Perfluoromethyldecalin
| Perfluoro-1-methyldecalin | Perfluoro-2-methyldecalin |
- Names: IUPAC names 1-methyl: 1,1,2,2,3,3,4,4,4a,5,5,6,6,7,7,8,8a-heptadecafluorodecahydro-8-(trifluoromethyl)naphthalene; 2-methyl: 1,1,2,2,3,3,4,4,4a,5,5,6,6,7,8,8,8a-heptadecafluorodecahydro-7-(trifluoromethyl)naphthalene;
- Identifiers: Compounds; Mixture; 1-methyl: Perfluoro-1-methyldecalin; 2-methyl: Perfluoro-2-methyldecalin;
- CAS Number: Mixture: 51294-16-7; 1-methyl: 306-92-3; 2-methyl: 306-95-6;
- 3D model (JSmol): 1-methyl: Interactive image; 2-methyl: Interactive image;
- ChemSpider: Mixture: 17340230;
- ECHA InfoCard: 100.005.630
- EC Number: Mixture: 206-191-9;
- PubChem CID: Mixture: 39977;
- UNII: Mixture: VWJ68OB6TM;
- CompTox Dashboard (EPA): Mixture: DTXSID30897561 ;

Properties
- Chemical formula: C_{11}F_{20}
- Molar mass: 512.089 g·mol^{−1}
- Appearance: Clear, colorless liquid
- Density: 1.972 g/mL
- Melting point: −70 °C (−94 °F; 203 K)
- Boiling point: 160 °C (320 °F; 433 K)
- Solubility in water: 10 ppm
- Hazards: Occupational safety and health (OHS/OSH):
- Main hazards: None
- Flash point: None
- Autoignition temperature: None

= Perfluoromethyldecalin =

Perfluoromethyldecalin is a fluorocarbon liquid—a perfluorinated derivative of the hydrocarbon methyldecalin. It is chemically and biologically inert. It is mainly of interest as a blood substitute, exploiting the high solubility of air in this solvent.

==Structural isomers==
Commercially available perfluoromethyldecalin can consist of mixtures of both perfluoro-1-methyldecalin and perfluoro-2-methyldecalin or each isomer individually. Each structural isomer has its own CAS registry number, as does the mixture.

==Manufacture==
Perfluoromethyldecalin can be manufactured by the Fowler process, which involves moderating the action of elemental fluorine with cobalt fluoride in the gas phase from methylnaphthalene. Methylnaphthalene is preferred as the starting material vs methyldecalin as is consumes less fluorine.

==Properties==
Perfluoromethyldecalin is chemically inert and thermally stable (to over 400 °C). It has been evaluated as a blood substitute.
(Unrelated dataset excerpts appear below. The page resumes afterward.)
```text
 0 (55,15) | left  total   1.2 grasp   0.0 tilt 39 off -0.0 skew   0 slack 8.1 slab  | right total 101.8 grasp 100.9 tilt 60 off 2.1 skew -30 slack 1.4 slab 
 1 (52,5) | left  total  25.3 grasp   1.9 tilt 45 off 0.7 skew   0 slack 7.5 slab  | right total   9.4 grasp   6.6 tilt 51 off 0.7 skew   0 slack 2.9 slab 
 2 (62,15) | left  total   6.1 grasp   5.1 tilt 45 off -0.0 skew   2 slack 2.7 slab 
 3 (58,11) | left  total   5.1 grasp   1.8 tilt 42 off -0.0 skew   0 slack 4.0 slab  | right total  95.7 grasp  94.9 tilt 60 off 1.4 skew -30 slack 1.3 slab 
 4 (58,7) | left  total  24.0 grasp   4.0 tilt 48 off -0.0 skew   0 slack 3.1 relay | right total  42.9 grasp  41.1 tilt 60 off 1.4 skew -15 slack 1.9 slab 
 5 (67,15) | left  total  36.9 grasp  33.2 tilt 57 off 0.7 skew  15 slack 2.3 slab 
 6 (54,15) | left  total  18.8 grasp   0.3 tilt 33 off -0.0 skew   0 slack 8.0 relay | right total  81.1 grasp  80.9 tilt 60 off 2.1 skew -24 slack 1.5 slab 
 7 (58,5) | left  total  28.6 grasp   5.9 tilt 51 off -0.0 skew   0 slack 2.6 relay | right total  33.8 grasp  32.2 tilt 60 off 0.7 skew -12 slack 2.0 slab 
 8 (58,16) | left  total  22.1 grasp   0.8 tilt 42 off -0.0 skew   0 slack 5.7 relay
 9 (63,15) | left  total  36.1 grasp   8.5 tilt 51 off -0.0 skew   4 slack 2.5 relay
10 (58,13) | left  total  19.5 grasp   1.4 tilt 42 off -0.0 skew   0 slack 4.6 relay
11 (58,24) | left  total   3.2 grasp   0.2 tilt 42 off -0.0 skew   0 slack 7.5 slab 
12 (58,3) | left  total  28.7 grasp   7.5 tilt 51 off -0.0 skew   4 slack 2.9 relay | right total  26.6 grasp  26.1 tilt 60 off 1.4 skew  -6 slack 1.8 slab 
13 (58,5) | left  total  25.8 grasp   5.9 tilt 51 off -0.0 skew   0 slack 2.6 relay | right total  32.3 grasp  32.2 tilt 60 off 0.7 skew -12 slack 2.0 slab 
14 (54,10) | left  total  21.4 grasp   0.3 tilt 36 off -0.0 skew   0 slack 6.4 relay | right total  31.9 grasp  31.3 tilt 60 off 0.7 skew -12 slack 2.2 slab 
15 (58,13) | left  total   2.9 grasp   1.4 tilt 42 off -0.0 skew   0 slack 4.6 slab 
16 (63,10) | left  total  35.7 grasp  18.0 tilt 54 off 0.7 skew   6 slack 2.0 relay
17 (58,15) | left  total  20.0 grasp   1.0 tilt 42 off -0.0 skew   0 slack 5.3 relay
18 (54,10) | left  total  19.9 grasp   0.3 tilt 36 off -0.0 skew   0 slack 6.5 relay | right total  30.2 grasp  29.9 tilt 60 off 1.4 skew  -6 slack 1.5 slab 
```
It is a colorless liquid, with a relatively high density, low viscosity, and low surface tension that evaporates rapidly for a compounds with its high molecular weight. It is a relatively good solvent for gases, but a poor solvent for solids and liquids.

In common with other cyclic perfluorocarbons, perfluorodecalin can be detected at extremely low concentrations; it has therefore been proposed for use as a perfluorocarbon tracer. Its higher boiling makes it suitable for use in water flow.

Other applications include use as a heat transfer agent and a dielectric fluid.